Reform proposals digital single market. In a series of announcements, the EU Commission has launched several reform proposals around its idea of a digital single market. Important changes are proposed in particular for copyright and telecoms regulation.
Reform proposals digital single market. New copyright reform proposals
The European Commission has launched its most wide-ranging, and controversial, package of reforms to the EU copyright regime since it started its Digital Single Market project in late 2015. While the latest proposals had been leaked over the past few weeks, there are number of significant changes made to them in the official version of the reforms published today, 14 September 2016.
Anyone looking for an overarching attempt to recast copyright law or alter the overall balance between rights holders and platforms will be disappointed. Instead, we see issue-specific reforms touching on a number of areas of copyright. What we can expect to see in the next couple of years is a European copyright regime which, from the surface, looks similar to what we currently have but has been amended in significant ways in numerous pockets, of which amongst the most controversial and high-profile will be (i) a new right for press publishers to prevent online uses of their publications; (ii) imposing extra obligations on platforms who seek to rely on the EU’s safe harbour protection; (iii) country of origin rights clearance for broadcasters’ online simulcasting and catch-up; and (iv) measures to improve the position of authors under contracts for the commercialisation of their works.
There are also new proposals about non-commercial text data mining, and those concerning content portability and geo-blocking from earlier this year. The copyright reform project is finally taking shape.
Reform proposals digital single market. New right for press publishers
Member states will be required to provide “publishers of press publications” with the reproduction and making available to the public rights already provided to authors, performers, film and record producers and broadcasters “for the online use of their press publications”.
It is intended to provide press publishers with an additional legal right on which they can rely to secure payment of licence fees from search engines and other intermediaries and aggregators who reproduce or make available their content.

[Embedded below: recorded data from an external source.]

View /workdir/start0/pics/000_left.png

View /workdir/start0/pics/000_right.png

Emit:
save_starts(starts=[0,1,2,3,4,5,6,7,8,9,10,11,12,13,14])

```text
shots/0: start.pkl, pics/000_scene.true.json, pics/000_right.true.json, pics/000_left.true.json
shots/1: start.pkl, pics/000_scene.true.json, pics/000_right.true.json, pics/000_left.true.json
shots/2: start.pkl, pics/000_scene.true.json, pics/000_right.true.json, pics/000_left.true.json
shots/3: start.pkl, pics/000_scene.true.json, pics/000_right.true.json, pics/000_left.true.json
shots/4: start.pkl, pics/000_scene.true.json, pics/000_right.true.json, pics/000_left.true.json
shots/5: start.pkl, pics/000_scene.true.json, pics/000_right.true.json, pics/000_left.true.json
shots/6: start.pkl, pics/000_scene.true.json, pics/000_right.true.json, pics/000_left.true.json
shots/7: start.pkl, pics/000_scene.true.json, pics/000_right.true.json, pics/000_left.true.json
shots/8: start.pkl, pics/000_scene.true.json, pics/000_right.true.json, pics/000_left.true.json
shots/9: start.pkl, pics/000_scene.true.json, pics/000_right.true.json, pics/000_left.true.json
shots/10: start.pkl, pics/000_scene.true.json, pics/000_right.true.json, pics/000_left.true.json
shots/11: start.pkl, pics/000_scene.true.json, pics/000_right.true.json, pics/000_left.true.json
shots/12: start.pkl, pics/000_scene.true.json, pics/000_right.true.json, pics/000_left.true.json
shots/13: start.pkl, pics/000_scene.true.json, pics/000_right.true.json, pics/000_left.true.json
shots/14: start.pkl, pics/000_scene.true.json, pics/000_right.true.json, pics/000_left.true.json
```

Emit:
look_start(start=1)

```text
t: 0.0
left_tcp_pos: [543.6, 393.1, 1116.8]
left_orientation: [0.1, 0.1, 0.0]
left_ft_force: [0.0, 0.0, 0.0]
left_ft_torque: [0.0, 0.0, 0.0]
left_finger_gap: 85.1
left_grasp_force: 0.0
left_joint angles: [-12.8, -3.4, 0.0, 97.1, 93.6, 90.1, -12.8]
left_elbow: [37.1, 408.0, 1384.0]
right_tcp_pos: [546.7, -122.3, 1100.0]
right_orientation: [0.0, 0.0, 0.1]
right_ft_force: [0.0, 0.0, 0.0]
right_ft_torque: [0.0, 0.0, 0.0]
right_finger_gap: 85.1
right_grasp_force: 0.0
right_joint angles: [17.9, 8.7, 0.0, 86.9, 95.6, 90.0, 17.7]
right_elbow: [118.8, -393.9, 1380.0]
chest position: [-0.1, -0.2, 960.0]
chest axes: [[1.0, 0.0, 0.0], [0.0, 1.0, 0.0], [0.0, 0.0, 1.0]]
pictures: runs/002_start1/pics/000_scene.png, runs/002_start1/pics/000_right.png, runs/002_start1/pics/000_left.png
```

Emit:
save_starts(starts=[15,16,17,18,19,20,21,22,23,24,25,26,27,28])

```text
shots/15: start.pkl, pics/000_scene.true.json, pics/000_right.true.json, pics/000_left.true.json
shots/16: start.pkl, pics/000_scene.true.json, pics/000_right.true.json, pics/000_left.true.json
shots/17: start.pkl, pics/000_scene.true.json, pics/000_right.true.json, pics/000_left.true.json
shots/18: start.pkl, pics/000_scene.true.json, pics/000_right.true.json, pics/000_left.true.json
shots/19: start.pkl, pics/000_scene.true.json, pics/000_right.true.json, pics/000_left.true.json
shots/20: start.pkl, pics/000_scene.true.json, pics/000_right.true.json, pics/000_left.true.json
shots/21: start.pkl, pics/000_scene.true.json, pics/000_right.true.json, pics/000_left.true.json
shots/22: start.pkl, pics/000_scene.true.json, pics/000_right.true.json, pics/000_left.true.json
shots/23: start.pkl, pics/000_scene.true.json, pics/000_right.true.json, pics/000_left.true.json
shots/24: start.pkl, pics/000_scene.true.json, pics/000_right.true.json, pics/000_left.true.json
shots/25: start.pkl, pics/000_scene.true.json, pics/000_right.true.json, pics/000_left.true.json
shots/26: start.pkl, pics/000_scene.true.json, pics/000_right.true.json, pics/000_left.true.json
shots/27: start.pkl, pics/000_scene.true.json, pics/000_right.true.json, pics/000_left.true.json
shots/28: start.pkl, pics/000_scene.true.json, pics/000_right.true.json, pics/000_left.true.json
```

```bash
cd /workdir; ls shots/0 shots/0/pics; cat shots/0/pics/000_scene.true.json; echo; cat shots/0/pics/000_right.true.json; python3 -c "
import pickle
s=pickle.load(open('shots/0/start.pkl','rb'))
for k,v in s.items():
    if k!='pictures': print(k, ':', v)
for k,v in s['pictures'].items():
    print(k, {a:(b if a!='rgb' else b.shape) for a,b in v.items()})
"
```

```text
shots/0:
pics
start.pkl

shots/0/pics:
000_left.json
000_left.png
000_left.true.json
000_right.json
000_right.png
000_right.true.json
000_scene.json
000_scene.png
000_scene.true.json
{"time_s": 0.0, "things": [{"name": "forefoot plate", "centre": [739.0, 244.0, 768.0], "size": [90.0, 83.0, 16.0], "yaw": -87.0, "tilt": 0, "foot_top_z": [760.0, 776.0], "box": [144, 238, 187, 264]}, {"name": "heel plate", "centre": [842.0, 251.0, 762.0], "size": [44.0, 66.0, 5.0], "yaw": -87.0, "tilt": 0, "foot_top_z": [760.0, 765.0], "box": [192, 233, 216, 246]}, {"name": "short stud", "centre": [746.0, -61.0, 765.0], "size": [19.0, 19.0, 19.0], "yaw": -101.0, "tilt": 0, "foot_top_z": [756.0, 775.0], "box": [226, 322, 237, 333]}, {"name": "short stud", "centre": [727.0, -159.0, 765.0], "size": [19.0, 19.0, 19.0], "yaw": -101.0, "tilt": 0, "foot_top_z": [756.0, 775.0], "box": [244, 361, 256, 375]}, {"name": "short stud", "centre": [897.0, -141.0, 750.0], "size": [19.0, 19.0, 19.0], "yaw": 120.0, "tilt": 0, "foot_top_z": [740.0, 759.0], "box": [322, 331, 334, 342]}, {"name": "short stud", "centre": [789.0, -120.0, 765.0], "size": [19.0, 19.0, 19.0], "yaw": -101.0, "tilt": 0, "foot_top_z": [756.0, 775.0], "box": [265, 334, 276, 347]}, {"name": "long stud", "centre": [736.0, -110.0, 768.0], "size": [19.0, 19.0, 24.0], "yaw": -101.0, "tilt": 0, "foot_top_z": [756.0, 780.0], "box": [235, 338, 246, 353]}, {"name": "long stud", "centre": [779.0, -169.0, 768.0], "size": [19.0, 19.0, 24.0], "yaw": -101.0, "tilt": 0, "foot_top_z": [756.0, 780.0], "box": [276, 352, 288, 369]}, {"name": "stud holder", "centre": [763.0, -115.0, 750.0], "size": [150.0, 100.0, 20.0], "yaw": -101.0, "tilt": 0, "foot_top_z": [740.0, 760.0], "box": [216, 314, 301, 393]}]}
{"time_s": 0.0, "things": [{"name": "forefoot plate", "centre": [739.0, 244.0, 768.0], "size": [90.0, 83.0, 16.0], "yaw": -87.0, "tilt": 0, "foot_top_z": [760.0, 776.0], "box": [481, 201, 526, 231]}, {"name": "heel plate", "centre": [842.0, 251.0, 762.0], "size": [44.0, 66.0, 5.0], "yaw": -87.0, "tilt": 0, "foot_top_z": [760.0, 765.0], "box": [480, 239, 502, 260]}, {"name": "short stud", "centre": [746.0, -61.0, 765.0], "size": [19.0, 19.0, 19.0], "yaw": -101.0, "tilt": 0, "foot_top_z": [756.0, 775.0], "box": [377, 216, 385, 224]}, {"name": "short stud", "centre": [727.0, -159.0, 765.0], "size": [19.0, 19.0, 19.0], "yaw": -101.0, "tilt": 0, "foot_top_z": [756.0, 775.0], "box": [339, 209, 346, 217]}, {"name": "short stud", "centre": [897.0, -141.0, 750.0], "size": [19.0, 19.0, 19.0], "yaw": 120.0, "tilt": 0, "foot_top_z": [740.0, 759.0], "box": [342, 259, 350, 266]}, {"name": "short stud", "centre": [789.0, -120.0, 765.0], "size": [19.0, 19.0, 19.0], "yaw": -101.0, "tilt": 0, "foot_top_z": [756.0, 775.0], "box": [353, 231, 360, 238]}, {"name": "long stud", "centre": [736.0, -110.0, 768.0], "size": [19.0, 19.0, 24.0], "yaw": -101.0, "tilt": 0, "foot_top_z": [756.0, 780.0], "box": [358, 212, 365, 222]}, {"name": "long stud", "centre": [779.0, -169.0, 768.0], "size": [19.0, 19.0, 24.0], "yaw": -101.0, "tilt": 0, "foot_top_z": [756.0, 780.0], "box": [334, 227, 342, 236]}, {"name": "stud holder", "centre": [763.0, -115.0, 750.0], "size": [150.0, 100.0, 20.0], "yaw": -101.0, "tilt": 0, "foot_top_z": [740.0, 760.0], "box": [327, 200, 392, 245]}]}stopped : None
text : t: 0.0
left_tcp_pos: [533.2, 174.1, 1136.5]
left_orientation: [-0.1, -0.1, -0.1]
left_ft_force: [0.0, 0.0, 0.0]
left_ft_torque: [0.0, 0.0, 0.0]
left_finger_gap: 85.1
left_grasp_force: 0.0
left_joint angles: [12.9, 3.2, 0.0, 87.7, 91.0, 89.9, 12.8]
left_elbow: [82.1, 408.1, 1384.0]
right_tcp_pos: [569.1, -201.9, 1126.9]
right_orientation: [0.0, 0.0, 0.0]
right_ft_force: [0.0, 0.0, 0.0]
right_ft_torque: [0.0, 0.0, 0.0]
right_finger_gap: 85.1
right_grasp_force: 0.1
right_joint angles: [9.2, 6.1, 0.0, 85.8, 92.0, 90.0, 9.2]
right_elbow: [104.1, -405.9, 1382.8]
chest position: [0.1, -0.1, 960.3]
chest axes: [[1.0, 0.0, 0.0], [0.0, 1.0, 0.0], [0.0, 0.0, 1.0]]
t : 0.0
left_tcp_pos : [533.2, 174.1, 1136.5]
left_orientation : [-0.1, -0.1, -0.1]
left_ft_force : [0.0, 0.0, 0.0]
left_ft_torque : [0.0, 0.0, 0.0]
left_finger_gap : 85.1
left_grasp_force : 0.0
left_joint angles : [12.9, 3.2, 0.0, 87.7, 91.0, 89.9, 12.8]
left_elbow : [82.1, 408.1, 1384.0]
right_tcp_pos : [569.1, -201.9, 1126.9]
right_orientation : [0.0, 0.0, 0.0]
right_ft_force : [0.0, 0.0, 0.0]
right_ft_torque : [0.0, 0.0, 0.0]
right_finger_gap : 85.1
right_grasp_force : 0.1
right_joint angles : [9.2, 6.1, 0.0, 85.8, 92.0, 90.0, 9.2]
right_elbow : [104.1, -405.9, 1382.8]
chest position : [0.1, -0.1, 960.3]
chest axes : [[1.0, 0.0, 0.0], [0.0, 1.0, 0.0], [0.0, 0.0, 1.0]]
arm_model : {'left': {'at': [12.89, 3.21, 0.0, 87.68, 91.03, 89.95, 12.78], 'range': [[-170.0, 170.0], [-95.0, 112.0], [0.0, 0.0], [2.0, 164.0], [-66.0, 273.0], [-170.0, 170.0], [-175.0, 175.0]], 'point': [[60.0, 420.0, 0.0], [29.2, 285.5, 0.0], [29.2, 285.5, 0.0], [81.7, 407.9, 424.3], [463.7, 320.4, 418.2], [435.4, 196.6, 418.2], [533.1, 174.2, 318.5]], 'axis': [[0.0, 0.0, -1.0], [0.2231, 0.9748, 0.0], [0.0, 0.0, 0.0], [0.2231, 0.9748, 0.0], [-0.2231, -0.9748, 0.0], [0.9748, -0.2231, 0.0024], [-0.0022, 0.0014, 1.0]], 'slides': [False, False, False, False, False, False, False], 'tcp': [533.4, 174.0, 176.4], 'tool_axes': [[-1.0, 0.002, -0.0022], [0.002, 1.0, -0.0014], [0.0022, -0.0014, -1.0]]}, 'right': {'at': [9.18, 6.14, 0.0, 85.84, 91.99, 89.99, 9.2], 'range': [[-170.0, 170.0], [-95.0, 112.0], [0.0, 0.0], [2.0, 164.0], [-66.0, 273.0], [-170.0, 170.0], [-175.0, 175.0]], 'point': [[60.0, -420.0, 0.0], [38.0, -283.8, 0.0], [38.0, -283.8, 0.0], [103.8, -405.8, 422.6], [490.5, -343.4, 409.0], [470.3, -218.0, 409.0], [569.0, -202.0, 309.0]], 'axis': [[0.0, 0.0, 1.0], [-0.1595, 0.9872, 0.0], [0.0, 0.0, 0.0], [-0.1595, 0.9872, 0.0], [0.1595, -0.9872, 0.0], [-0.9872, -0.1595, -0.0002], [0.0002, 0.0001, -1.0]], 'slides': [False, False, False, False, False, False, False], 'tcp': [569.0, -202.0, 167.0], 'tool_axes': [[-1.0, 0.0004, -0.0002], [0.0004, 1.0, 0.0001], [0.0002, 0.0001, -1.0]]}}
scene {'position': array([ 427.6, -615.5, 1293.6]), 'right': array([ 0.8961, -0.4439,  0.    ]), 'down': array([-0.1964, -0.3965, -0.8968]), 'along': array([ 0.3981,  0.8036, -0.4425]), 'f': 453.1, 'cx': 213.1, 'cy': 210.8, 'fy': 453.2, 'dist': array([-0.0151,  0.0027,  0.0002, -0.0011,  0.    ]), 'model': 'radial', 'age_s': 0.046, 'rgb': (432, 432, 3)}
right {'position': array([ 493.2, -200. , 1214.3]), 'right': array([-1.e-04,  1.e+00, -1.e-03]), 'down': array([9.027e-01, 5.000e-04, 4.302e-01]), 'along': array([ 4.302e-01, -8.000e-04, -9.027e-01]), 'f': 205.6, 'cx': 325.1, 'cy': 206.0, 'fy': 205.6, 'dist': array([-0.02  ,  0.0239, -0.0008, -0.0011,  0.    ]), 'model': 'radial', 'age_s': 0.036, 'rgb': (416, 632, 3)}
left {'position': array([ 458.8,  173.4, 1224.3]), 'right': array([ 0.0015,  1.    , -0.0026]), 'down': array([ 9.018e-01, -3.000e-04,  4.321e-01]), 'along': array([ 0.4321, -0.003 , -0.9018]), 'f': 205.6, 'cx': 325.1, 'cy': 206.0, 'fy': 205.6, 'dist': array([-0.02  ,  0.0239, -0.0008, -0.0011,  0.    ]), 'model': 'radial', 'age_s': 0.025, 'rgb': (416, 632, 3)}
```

The right would last for 20 years from publication. It exists alongside the rights authors and other rightholders already have in the content of the publications. The exceptions in the Copyright Directive apply equally to this right.
A “press publication” is defined to be a “fixation of a collection” of journalistic works. The use of the words “fixation” and “collection” are particularly uncertain.
It is very unclear from this definition exactly what the subject matter of this right is intended to be, unlike with the other neighbouring rights, which relate to e.g. specific and separate sound recordings or data files.
Reform proposals digital single market. While it makes sense to talk of a “fixation” of a collection of works in a print publication, that concept seems alien to an online publication which is likely to be constantly changing and isn’t fixed in any meaningful sense other than as a snapshot each time a website is viewed.
And it is unclear what the significance of there being a “collection” of works will be when it comes to determine infringement: if an aggregator takes only one work (e.g. one article) or only part of a work (e.g. an extract or the headline), does that act engage the right?
As the possible infringers of this right are not limited to search engine-type services, it is possible that any unlicensed third party online user of a news publication (e.g. of one article) could infringe the right, leading to possible claims from both the owner of the rights in the underlying content (e.g. the author) and the news publisher.
Reform proposals digital single market . What impact it will have in practice will depend on how the negotiations between publishers and online users go; the Commission believes introducing a Europe-wide right will strengthen publishers’ bargaining powers.
But the Commission hasn’t given a view on whether it believes there will be more money available for this licensing or whether it will result in the same money being spread around more rights holders.
Publishers and/or intermediaries may react to the grant of the new right by reducing the amount of accessible content and/or increasing the price of that content. For example, in Germany, the introduction of an equivalent law led some aggregators to stop listing German publications, changing how internet users accessed that content and depriving the publishers of traffic. The result was that many publishers agreed to be listed again but without charge. In Spain, introduction of a similar law led to the closure of services and the relocation of businesses to countries and markets outside the EU.
Changes compared to the leaked version: the beneficiaries of the right are no longer described as “news” publishers; instead they are “press” publishers. This is to reflect the scope of the beneficiaries of the right, which has been expanded to include publishers who “inform or entertain” on topics of “general or special interest”.
The right applies to “digital” use, rather than “online” use. This suggests that it will be possible to infringe the right when using press publications in an offline, but still electronic, environment as well online. The Commission has mentioned the impact of GS Media (see our update here) and Svensson by saying that the “protection does not extend to acts of hyperlinking which do not constitute communication to the public.”